Investing can be a daunting task, especially if you’re not familiar with the terminology and strategies used by investors. One of the most important concepts you need to understand is asset allocation. In this article, we’ll explain what asset allocation is, why it’s important, and how to create a well-diversified investment portfolio.
What is asset allocation?
Asset allocation is the process of dividing your investments among different asset classes such as stocks, bonds, cash, and real estate. The goal of asset allocation is to create a diversified portfolio that balances risk and return. By spreading your investments across different asset classes, you reduce the risk of losing all your money in one investment.
Why is asset allocation important?
Asset allocation is important because it can have a significant impact on your investment returns. Studies have shown that asset allocation accounts for more than 90% of the variation in a portfolio’s returns. This means that selecting the right mix of assets is more important than individual stock selection or market timing.
Asset allocation can also help you manage risk. By diversifying your portfolio, you can reduce the impact of any one investment on your overall portfolio. For example, if you invest all your money in one stock and that stock performs poorly, your entire portfolio will suffer. However, if you have a well-diversified portfolio, the poor performance of one asset class may be offset by the good performance of another.
How to create a well-diversified investment portfolio
Creating a well-diversified investment portfolio involves three steps: determining your investment goals, selecting your asset allocation, and choosing specific investments.
Step 1: Determine your investment goals
The first step in creating a well-diversified investment portfolio is to determine your investment goals. What are you investing for? Do you want to save for retirement, a down payment on a house, or your child’s education? Once you know your investment goals, you can determine your investment time horizon and risk tolerance.
Step 2: Select your asset allocation
The second step is to select your asset allocation.
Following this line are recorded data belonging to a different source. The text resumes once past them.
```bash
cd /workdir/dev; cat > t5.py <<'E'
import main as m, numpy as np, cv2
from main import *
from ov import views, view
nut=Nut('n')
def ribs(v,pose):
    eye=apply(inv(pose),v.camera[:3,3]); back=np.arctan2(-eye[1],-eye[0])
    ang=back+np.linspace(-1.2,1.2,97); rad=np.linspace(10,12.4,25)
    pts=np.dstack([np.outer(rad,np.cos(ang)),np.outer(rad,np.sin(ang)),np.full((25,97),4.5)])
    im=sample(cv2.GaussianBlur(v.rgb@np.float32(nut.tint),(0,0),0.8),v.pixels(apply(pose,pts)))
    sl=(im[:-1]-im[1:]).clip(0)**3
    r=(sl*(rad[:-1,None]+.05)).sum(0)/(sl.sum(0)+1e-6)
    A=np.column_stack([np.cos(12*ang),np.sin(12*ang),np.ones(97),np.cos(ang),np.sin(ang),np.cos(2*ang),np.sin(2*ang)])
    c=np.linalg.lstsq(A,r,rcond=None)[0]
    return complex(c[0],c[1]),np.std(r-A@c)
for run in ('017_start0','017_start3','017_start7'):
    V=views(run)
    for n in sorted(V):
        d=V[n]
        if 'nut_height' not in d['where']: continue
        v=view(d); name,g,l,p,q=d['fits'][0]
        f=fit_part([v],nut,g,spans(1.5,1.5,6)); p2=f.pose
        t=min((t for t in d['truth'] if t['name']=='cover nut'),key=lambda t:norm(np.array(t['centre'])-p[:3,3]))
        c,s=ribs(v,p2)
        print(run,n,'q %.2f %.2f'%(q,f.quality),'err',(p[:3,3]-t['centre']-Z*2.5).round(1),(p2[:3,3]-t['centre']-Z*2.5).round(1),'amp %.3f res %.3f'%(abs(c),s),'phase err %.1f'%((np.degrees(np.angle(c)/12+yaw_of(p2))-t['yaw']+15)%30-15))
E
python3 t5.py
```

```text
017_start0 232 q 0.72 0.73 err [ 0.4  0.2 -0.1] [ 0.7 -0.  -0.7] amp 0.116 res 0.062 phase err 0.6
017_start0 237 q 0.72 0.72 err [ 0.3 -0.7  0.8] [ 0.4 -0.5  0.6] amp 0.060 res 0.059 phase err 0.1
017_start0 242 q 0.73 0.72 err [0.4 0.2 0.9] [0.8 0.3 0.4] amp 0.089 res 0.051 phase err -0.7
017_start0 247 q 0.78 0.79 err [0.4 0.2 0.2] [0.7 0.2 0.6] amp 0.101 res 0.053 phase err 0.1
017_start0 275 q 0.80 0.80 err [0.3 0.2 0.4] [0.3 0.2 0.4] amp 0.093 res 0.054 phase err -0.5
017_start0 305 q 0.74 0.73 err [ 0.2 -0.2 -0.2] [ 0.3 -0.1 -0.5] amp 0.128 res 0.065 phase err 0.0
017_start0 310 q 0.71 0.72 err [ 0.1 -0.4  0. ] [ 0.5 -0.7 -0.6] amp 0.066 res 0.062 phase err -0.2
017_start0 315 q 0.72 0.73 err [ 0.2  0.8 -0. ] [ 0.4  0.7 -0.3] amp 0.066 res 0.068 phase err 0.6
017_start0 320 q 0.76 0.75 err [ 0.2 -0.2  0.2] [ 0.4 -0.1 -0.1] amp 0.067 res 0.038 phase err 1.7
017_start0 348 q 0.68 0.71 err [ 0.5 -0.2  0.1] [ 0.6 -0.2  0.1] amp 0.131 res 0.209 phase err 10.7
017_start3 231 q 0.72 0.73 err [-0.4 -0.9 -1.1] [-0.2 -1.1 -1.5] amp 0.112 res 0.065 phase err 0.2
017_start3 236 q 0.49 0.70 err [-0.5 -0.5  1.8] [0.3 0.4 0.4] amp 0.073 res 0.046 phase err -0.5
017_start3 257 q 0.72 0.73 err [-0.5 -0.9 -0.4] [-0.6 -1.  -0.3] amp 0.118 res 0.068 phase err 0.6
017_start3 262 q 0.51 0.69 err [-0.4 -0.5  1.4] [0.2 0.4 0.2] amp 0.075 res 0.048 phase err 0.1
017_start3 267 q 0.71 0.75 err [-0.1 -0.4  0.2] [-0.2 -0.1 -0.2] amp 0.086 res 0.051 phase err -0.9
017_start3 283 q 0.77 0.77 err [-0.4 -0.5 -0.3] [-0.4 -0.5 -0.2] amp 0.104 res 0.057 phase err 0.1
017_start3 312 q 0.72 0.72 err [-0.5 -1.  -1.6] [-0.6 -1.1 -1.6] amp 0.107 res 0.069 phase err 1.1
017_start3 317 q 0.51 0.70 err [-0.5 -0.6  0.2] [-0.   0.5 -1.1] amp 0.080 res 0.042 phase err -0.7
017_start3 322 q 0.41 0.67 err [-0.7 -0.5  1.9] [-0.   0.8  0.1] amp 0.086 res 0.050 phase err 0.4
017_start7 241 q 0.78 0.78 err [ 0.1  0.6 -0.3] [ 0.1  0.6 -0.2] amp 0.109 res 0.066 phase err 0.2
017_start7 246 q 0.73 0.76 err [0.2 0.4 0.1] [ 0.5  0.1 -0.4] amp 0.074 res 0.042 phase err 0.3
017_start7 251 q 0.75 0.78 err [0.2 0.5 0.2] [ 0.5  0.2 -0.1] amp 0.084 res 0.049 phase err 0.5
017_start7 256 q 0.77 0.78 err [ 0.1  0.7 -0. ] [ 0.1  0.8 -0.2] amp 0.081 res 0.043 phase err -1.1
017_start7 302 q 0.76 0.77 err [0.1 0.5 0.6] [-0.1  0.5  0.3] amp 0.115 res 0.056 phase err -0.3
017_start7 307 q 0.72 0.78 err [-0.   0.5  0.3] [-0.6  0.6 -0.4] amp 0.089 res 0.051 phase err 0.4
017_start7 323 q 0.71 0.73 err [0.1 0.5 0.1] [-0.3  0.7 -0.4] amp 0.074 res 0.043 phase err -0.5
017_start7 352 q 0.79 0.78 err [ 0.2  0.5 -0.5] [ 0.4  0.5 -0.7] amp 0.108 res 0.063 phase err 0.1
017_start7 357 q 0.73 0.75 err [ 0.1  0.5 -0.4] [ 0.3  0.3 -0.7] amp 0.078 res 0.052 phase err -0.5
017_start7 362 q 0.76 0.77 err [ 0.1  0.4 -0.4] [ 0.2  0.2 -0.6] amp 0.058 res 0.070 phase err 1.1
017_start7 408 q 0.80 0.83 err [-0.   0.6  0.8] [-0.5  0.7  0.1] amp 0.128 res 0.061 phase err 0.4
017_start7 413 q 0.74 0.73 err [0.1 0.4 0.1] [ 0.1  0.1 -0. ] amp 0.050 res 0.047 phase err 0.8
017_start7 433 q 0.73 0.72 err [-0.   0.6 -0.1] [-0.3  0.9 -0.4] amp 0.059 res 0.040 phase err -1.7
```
This involves deciding how much of your portfolio you want to allocate to each asset class. There are several factors to consider when selecting your asset allocation, including your investment goals, time horizon, and risk tolerance.
One common rule of thumb is to subtract your age from 100 to determine the percentage of your portfolio that should be invested in stocks. For example, if you’re 30 years old, you would invest 70% of your portfolio in stocks and 30% in bonds. This rule of thumb is just a starting point, and your asset allocation should be customized to your individual circumstances.
Step 3: Choose specific investments
The third step is to choose specific investments that fit within your asset allocation. There are many different types of investments, including individual stocks, mutual funds, exchange-traded funds (ETFs), bonds, and real estate. When selecting specific investments, it’s important to consider the fees, risks, and historical performance of each investment.
Conclusion
Asset allocation is a crucial part of investing. By diversifying your portfolio, you can reduce risk and potentially increase returns. To create a well-diversified investment portfolio, you need to determine your investment goals, select your asset allocation, and choose specific investments. Remember that your asset allocation should be customized to your individual circumstances and should be reviewed periodically to ensure that it still meets your investment goals.